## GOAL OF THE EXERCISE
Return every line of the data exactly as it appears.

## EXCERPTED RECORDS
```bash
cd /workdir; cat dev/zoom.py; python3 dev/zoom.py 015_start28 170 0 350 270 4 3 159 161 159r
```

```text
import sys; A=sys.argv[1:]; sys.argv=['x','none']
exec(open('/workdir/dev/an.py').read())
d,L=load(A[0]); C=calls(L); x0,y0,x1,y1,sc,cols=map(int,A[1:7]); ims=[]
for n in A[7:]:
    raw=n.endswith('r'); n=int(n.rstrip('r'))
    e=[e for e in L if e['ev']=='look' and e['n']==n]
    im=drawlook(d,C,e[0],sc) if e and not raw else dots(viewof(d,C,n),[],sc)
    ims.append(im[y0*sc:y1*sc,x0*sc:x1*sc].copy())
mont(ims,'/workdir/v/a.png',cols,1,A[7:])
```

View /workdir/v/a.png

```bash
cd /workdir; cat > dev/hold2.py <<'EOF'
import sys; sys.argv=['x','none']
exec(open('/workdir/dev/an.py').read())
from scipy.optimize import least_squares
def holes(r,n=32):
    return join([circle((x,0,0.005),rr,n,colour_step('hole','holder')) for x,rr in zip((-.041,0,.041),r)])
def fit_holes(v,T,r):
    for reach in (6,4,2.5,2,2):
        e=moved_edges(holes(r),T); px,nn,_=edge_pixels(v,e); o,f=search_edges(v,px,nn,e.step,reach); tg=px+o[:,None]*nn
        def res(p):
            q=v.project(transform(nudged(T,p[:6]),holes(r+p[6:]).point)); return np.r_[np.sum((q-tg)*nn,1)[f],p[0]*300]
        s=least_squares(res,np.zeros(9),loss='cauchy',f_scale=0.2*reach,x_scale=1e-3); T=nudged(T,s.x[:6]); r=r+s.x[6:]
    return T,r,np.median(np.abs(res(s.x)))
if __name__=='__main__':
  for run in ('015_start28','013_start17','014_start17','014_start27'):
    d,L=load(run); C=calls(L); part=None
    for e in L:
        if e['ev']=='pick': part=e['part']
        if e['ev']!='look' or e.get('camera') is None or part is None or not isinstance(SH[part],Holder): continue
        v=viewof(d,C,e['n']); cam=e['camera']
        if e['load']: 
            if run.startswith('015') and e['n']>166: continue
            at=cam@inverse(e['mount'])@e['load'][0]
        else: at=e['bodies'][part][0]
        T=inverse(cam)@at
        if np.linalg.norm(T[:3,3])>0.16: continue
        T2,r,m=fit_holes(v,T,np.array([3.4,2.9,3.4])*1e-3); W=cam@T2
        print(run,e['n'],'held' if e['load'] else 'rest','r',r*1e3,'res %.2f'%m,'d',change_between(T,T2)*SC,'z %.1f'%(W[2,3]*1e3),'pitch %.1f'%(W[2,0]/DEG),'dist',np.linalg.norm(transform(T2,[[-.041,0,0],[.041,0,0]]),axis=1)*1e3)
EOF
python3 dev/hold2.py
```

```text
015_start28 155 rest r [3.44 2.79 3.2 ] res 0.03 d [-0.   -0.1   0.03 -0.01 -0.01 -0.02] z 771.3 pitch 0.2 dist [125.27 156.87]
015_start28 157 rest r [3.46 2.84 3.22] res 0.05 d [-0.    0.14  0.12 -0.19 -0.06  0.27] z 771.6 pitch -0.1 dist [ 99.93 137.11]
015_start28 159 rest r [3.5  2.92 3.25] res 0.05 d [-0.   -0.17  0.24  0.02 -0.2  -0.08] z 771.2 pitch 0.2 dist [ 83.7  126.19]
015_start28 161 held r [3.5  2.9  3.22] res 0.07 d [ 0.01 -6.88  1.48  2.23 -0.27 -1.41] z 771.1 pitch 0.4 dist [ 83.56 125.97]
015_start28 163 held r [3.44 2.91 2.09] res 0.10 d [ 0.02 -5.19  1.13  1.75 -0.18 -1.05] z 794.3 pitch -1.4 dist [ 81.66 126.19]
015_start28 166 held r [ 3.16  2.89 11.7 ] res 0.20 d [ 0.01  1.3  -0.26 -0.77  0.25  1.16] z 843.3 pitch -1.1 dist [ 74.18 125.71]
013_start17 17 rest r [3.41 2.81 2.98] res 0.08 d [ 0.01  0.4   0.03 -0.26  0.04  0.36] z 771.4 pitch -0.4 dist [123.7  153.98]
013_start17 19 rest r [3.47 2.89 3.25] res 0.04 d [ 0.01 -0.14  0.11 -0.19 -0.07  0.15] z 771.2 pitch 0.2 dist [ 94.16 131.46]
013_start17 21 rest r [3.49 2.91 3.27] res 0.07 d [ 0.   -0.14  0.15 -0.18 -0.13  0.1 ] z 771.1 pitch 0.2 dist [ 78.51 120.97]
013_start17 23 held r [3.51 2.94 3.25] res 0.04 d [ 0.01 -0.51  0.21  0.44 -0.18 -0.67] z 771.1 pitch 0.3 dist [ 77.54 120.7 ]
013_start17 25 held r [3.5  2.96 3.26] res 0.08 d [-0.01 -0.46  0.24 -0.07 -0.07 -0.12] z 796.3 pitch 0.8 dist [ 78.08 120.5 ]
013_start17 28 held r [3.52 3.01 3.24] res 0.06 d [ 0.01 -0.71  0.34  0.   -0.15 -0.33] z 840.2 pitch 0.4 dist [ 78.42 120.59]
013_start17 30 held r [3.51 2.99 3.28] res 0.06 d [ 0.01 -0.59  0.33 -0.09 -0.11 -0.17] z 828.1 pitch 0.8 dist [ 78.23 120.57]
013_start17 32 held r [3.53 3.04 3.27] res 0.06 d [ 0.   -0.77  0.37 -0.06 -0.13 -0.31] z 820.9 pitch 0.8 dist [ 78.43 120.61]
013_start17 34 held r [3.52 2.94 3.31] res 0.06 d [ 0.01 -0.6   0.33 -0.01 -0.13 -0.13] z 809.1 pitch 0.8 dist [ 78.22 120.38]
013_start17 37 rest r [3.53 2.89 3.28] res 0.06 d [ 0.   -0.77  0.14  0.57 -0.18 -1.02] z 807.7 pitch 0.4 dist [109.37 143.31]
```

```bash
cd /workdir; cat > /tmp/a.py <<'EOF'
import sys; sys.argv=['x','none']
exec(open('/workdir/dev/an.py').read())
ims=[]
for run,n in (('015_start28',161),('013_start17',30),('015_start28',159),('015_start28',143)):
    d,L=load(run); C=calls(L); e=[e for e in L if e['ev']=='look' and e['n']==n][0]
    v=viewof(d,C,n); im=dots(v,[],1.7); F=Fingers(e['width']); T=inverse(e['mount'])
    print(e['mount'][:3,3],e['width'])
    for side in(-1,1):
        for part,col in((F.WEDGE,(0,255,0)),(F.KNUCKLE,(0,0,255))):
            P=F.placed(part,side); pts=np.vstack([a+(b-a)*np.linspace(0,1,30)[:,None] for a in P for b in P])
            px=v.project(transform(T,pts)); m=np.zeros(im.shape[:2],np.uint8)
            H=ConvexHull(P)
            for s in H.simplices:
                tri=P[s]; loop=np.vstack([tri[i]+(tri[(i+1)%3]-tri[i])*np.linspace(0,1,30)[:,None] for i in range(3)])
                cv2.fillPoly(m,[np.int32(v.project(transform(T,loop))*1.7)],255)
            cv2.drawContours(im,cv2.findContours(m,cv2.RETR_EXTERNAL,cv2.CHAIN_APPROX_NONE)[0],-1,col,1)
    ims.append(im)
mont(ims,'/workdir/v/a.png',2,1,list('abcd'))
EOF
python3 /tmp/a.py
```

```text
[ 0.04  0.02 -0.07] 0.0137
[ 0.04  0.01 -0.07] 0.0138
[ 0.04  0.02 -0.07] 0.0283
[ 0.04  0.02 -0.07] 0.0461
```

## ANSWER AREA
```bash
cd /workdir; cat dev/zoom.py; python3 dev/zoom.py 015_start28 170 0 350 270 4 3 159 161 159r
```

```text
import sys; A=sys.argv[1:]; sys.argv=['x','none']
exec(open('/workdir/dev/an.py').read())
d,L=load(A[0]); C=calls(L); x0,y0,x1,y1,sc,cols=map(int,A[1:7]); ims=[]
for n in A[7:]:
    raw=n.endswith('r'); n=int(n.rstrip('r'))
    e=[e for e in L if e['ev']=='look' and e['n']==n]
    im=drawlook(d,C,e[0],sc) if e and not raw else dots(viewof(d,C,n),[],sc)
    ims.append(im[y0*sc:y1*sc,x0*sc:x1*sc].copy())
mont(ims,'/workdir/v/a.png',cols,1,A[7:])
```

View /workdir/v/a.png

```bash
cd /workdir; cat > dev/hold2.py <<'EOF'
import sys; sys.argv=['x','none']
exec(open('/workdir/dev/an.py').read())
from scipy.optimize import least_squares
def holes(r,n=32):
    return join([circle((x,0,0.005),rr,n,colour_step('hole','holder')) for x,rr in zip((-.041,0,.041),r)])
def fit_holes(v,T,r):
    for reach in (6,4,2.5,2,2):
        e=moved_edges(holes(r),T); px,nn,_=edge_pixels(v,e); o,f=search_edges(v,px,nn,e.step,reach); tg=px+o[:,None]*nn
        def res(p):
            q=v.project(transform(nudged(T,p[:6]),holes(r+p[6:]).point)); return np.r_[np.sum((q-tg)*nn,1)[f],p[0]*300]
        s=least_squares(res,np.zeros(9),loss='cauchy',f_scale=0.2*reach,x_scale=1e-3); T=nudged(T,s.x[:6]); r=r+s.x[6:]
    return T,r,np.median(np.abs(res(s.x)))
if __name__=='__main__':
  for run in ('015_start28','013_start17','014_start17','014_start27'):
    d,L=load(run); C=calls(L); part=None
    for e in L:
        if e['ev']=='pick': part=e['part']
        if e['ev']!='look' or e.get('camera') is None or part is None or not isinstance(SH[part],Holder): continue
        v=viewof(d,C,e['n']); cam=e['camera']
        if e['load']: 
            if run.startswith('015') and e['n']>166: continue
            at=cam@inverse(e['mount'])@e['load'][0]
        else: at=e['bodies'][part][0]
        T=inverse(cam)@at
        if np.linalg.norm(T[:3,3])>0.16: continue
        T2,r,m=fit_holes(v,T,np.array([3.4,2.9,3.4])*1e-3); W=cam@T2
        print(run,e['n'],'held' if e['load'] else 'rest','r',r*1e3,'res %.2f'%m,'d',change_between(T,T2)*SC,'z %.1f'%(W[2,3]*1e3),'pitch %.1f'%(W[2,0]/DEG),'dist',np.linalg.norm(transform(T2,[[-.041,0,0],[.041,0,0]]),axis=1)*1e3)
EOF
python3 dev/hold2.py
```

```text
015_start28 155 rest r [3.44 2.79 3.2 ] res 0.03 d [-0.   -0.1   0.03 -0.01 -0.01 -0.02] z 771.3 pitch 0.2 dist [125.27 156.87]
015_start28 157 rest r [3.46 2.84 3.22] res 0.05 d [-0.    0.14  0.12 -0.19 -0.06  0.27] z 771.6 pitch -0.1 dist [ 99.93 137.11]
015_start28 159 rest r [3.5  2.92 3.25] res 0.05 d [-0.   -0.17  0.24  0.02 -0.2  -0.08] z 771.2 pitch 0.2 dist [ 83.7  126.19]
015_start28 161 held r [3.5  2.9  3.22] res 0.07 d [ 0.01 -6.88  1.48  2.23 -0.27 -1.41] z 771.1 pitch 0.4 dist [ 83.56 125.97]
015_start28 163 held r [3.44 2.91 2.09] res 0.10 d [ 0.02 -5.19  1.13  1.75 -0.18 -1.05] z 794.3 pitch -1.4 dist [ 81.66 126.19]
015_start28 166 held r [ 3.16  2.89 11.7 ] res 0.20 d [ 0.01  1.3  -0.26 -0.77  0.25  1.16] z 843.3 pitch -1.1 dist [ 74.18 125.71]
013_start17 17 rest r [3.41 2.81 2.98] res 0.08 d [ 0.01  0.4   0.03 -0.26  0.04  0.36] z 771.4 pitch -0.4 dist [123.7  153.98]
013_start17 19 rest r [3.47 2.89 3.25] res 0.04 d [ 0.01 -0.14  0.11 -0.19 -0.07  0.15] z 771.2 pitch 0.2 dist [ 94.16 131.46]
013_start17 21 rest r [3.49 2.91 3.27] res 0.07 d [ 0.   -0.14  0.15 -0.18 -0.13  0.1 ] z 771.1 pitch 0.2 dist [ 78.51 120.97]
013_start17 23 held r [3.51 2.94 3.25] res 0.04 d [ 0.01 -0.51  0.21  0.44 -0.18 -0.67] z 771.1 pitch 0.3 dist [ 77.54 120.7 ]
013_start17 25 held r [3.5  2.96 3.26] res 0.08 d [-0.01 -0.46  0.24 -0.07 -0.07 -0.12] z 796.3 pitch 0.8 dist [ 78.08 120.5 ]
013_start17 28 held r [3.52 3.01 3.24] res 0.06 d [ 0.01 -0.71  0.34  0.   -0.15 -0.33] z 840.2 pitch 0.4 dist [ 78.42 120.59]
013_start17 30 held r [3.51 2.99 3.28] res 0.06 d [ 0.01 -0.59  0.33 -0.09 -0.11 -0.17] z 828.1 pitch 0.8 dist [ 78.23 120.57]
013_start17 32 held r [3.53 3.04 3.27] res 0.06 d [ 0.   -0.77  0.37 -0.06 -0.13 -0.31] z 820.9 pitch 0.8 dist [ 78.43 120.61]
013_start17 34 held r [3.52 2.94 3.31] res 0.06 d [ 0.01 -0.6   0.33 -0.01 -0.13 -0.13] z 809.1 pitch 0.8 dist [ 78.22 120.38]
013_start17 37 rest r [3.53 2.89 3.28] res 0.06 d [ 0.   -0.77  0.14  0.57 -0.18 -1.02] z 807.7 pitch 0.4 dist [109.37 143.31]
```

```bash
cd /workdir; cat > /tmp/a.py <<'EOF'
import sys; sys.argv=['x','none']
exec(open('/workdir/dev/an.py').read())
ims=[]
for run,n in (('015_start28',161),('013_start17',30),('015_start28',159),('015_start28',143)):
    d,L=load(run); C=calls(L); e=[e for e in L if e['ev']=='look' and e['n']==n][0]
    v=viewof(d,C,n); im=dots(v,[],1.7); F=Fingers(e['width']); T=inverse(e['mount'])
    print(e['mount'][:3,3],e['width'])
    for side in(-1,1):
        for part,col in((F.WEDGE,(0,255,0)),(F.KNUCKLE,(0,0,255))):
            P=F.placed(part,side); pts=np.vstack([a+(b-a)*np.linspace(0,1,30)[:,None] for a in P for b in P])
            px=v.project(transform(T,pts)); m=np.zeros(im.shape[:2],np.uint8)
            H=ConvexHull(P)
            for s in H.simplices:
                tri=P[s]; loop=np.vstack([tri[i]+(tri[(i+1)%3]-tri[i])*np.linspace(0,1,30)[:,None] for i in range(3)])
                cv2.fillPoly(m,[np.int32(v.project(transform(T,loop))*1.7)],255)
            cv2.drawContours(im,cv2.findContours(m,cv2.RETR_EXTERNAL,cv2.CHAIN_APPROX_NONE)[0],-1,col,1)
    ims.append(im)
mont(ims,'/workdir/v/a.png',2,1,list('abcd'))
EOF
python3 /tmp/a.py
```

```text
[ 0.04  0.02 -0.07] 0.0137
[ 0.04  0.01 -0.07] 0.0138
[ 0.04  0.02 -0.07] 0.0283
[ 0.04  0.02 -0.07] 0.0461
```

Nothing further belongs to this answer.